This is not the first time the Liberal and Labor parties have combined to defeat the vote of the Greens. But yesterday, to combine to defeat the vote of the Greens and the Nationals who were prepared to cross the floor of the Federal Parliament — with a couple of liberals abstaining? This is new territory.

They have done it before in Tasmania, even altering the electoral system to reduce the representation of Greens in that Parliament. The issue, of course, is forestry. In this case legislation passed now is to allow plantations grown mostly for pulp on farmland, already with federal tax subsidies, to also be used as “carbon offsets”.

What is it with forestry in Australia? From the 1980s, various Labor figures were in, at best, warm water for accepting donations from the Timber Industry and not declaring them. Don Burke is the latest celebrity to be brought in by the timber lobby to promote Gunns’ Pulp Mill. Garret went to water so fast on forestry it may have been a religious miracle. Trish Caswell was once a very poor choice to run the Australian Conservation Foundation (ACF). She met with a forest industry ‘front’ conservation group while preparing for her “new job” — their names did sound like conservation groups. She too later joined the timber industry lobby as did another past ACF head, Phillip Toyne. A past Tasmanian premier is on the board of Gunns and the current premier is wedded to their proposed Pulp Mill.

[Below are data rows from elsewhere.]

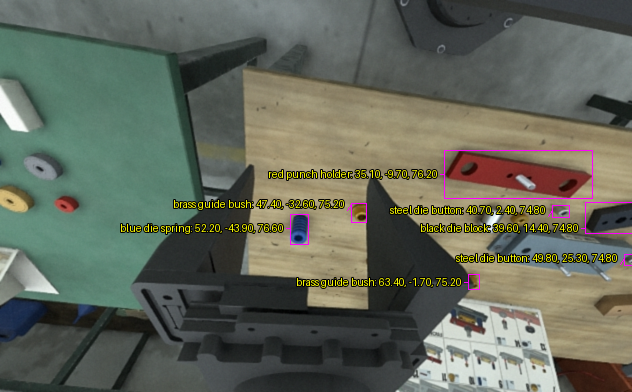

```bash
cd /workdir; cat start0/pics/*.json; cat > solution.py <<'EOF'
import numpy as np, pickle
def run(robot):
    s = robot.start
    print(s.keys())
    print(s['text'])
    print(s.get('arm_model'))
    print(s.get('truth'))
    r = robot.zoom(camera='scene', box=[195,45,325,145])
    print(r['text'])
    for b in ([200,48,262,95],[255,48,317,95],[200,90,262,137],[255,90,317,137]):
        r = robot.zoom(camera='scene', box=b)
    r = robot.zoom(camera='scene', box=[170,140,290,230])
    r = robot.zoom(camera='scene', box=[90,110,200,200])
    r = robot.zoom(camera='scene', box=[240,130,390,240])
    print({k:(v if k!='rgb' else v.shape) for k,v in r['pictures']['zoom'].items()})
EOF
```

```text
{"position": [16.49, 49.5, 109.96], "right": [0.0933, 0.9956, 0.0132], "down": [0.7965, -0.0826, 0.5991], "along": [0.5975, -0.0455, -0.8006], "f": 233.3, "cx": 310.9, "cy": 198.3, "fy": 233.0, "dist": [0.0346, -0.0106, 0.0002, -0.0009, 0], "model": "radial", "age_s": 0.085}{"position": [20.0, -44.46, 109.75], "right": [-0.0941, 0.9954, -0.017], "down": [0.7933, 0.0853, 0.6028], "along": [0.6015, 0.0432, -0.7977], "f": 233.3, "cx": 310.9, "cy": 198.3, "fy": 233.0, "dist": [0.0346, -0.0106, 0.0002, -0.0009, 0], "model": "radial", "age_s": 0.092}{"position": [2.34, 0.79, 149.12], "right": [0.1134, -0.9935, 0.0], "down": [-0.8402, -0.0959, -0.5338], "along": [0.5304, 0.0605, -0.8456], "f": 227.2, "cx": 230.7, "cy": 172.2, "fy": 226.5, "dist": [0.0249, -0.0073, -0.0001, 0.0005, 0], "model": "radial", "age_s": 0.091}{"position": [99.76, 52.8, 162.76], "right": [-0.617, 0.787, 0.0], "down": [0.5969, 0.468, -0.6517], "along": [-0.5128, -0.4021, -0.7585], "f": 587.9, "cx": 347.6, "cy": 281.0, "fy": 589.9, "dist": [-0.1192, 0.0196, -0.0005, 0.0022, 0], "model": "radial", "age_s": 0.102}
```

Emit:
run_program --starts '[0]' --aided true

Perhaps it was the ongoing subsidies to the timber industry and forestry that attracted Mark Latham to the idea of buying the timber industry out of a significant area of Tasmanian forests the federal election before last. Whatever, he got thoroughly screwed. The CMFEU was prepared to back the Liberal Party and the then Prime Minister John Howard during an election campaign. For this transgression, the CMFEU suffered nothing from the ALP, despite organising one of the ‘great’ political betrayals in Australian history.

These plantation forests suck water from the ground, even from the Murray Darling, yet investorsm — unlike farmers — pay nothing for it. Their pathetic carbon storage — when compared to the indigenous bush — is brought to a halt as they are logged and mostly turned to chips for paper. Much of this paper rots to produce methane — 10 times the greenhouse gas of CO2.

The print media is published on ‘the stuff’ or is run by companies that invest in both forestry and paper production — so journalism has been a bit thin.

This makes Australia look like a tin pot banana republic — it is a shame job.

The Nationals that crossed the floor to join the Greens have both guts and integrity. They should be rewarded with a Truth and Reconciliation Commission into Forestry in Australia — there would likely be just too many people in it too deep to ever support a Royal Commission.